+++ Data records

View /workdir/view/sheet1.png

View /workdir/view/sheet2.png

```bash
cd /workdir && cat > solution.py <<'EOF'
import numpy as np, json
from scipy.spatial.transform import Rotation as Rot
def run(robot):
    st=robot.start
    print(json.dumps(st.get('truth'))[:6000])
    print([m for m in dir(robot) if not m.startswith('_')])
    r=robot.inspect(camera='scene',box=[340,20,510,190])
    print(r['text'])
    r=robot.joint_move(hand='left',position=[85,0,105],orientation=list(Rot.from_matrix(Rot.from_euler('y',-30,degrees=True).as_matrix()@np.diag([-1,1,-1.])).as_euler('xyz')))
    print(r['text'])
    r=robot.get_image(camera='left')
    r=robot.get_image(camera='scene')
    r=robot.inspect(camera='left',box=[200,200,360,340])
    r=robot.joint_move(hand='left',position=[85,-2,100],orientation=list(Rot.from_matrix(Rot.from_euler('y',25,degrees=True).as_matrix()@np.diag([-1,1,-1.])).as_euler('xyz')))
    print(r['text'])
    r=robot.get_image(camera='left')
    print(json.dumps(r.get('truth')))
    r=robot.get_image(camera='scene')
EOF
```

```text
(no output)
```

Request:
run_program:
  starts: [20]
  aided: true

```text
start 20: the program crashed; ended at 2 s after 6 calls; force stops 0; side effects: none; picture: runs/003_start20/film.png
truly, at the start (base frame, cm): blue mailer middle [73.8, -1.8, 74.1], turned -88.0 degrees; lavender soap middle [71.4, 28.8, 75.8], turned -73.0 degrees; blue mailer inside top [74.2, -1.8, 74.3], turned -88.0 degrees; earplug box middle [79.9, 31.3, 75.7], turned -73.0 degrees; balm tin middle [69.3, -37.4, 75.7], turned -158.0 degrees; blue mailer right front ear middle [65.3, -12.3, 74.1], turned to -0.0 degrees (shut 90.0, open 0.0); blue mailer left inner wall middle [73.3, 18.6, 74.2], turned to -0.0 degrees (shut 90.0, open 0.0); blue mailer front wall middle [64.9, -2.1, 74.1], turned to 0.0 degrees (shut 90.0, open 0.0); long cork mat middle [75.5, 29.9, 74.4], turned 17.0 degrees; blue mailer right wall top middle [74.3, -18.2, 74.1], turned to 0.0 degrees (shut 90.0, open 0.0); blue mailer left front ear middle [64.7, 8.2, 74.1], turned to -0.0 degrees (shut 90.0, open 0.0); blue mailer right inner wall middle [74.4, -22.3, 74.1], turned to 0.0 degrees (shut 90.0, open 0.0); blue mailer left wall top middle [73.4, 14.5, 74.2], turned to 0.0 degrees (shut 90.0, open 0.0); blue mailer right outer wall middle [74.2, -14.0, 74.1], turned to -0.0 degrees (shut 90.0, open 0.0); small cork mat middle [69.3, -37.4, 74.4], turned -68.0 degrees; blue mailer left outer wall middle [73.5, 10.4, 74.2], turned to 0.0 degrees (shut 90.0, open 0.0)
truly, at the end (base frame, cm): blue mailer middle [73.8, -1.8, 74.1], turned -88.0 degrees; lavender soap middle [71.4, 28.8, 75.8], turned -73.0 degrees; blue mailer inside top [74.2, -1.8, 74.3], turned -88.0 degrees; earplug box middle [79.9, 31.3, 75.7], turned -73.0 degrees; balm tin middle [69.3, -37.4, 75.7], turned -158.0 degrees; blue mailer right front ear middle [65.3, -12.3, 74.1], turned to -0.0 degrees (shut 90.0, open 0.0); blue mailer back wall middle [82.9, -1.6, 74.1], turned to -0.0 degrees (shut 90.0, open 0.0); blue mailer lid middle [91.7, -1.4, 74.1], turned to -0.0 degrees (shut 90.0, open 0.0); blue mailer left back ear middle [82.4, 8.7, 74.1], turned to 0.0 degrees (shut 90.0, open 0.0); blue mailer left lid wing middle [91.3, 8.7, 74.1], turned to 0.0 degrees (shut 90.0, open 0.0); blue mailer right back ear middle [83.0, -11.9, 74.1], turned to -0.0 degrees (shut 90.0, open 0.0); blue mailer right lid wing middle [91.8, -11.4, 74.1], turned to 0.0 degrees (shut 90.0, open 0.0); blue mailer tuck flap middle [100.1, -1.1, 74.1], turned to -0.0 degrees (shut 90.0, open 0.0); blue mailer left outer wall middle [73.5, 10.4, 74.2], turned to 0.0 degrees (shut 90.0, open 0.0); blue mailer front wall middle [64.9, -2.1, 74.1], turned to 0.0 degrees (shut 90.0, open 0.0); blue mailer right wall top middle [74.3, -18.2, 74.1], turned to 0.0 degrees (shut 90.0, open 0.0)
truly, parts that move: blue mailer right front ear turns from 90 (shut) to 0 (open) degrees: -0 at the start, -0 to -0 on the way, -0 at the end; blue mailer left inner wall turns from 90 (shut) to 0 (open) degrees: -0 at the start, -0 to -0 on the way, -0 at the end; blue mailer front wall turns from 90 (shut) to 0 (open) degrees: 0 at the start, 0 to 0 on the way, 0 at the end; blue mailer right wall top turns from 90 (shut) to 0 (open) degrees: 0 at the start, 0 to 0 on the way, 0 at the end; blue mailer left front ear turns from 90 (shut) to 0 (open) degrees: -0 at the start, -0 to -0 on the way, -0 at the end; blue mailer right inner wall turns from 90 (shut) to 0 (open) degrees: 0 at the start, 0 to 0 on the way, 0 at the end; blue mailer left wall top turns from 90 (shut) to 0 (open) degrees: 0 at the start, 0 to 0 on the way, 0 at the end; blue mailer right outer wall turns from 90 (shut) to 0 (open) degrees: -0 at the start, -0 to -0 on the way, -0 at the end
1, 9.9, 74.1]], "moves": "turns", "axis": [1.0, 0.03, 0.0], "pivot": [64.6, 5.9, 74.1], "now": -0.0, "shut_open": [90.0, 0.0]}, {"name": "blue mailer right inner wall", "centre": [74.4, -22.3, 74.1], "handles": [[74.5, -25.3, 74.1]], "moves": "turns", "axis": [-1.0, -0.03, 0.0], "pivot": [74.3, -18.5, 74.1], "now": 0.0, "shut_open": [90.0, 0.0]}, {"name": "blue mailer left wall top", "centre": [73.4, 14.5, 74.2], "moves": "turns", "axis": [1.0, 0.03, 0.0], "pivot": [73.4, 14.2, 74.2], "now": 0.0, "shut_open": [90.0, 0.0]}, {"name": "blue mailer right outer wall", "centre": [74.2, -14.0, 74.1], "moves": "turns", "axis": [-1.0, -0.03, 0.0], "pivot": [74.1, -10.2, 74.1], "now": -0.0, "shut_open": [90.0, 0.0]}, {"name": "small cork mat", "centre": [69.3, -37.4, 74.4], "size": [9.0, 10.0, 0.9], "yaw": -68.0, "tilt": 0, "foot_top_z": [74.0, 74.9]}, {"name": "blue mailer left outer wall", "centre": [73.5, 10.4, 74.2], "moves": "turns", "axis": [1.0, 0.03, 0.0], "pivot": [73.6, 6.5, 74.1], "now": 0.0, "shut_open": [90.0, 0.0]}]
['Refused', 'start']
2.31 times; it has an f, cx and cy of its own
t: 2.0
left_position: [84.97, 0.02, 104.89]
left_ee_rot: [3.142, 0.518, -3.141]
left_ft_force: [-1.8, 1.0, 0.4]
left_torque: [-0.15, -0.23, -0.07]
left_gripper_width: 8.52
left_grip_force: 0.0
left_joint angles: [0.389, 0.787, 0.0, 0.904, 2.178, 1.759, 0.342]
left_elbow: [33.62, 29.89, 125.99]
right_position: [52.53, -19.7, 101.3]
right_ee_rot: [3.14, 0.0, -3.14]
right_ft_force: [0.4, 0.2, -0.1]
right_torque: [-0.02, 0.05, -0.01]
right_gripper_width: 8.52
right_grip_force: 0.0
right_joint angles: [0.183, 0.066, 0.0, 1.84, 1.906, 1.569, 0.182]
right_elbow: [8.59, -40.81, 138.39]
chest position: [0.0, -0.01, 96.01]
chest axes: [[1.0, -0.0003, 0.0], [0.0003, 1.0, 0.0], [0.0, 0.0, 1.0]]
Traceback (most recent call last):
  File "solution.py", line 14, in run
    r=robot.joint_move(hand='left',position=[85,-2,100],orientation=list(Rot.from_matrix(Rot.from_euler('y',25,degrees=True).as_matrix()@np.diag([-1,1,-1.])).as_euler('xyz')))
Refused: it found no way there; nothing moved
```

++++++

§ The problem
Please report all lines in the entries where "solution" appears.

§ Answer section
cd /workdir && cat > solution.py <<'EOF'
  File "solution.py", line 14, in run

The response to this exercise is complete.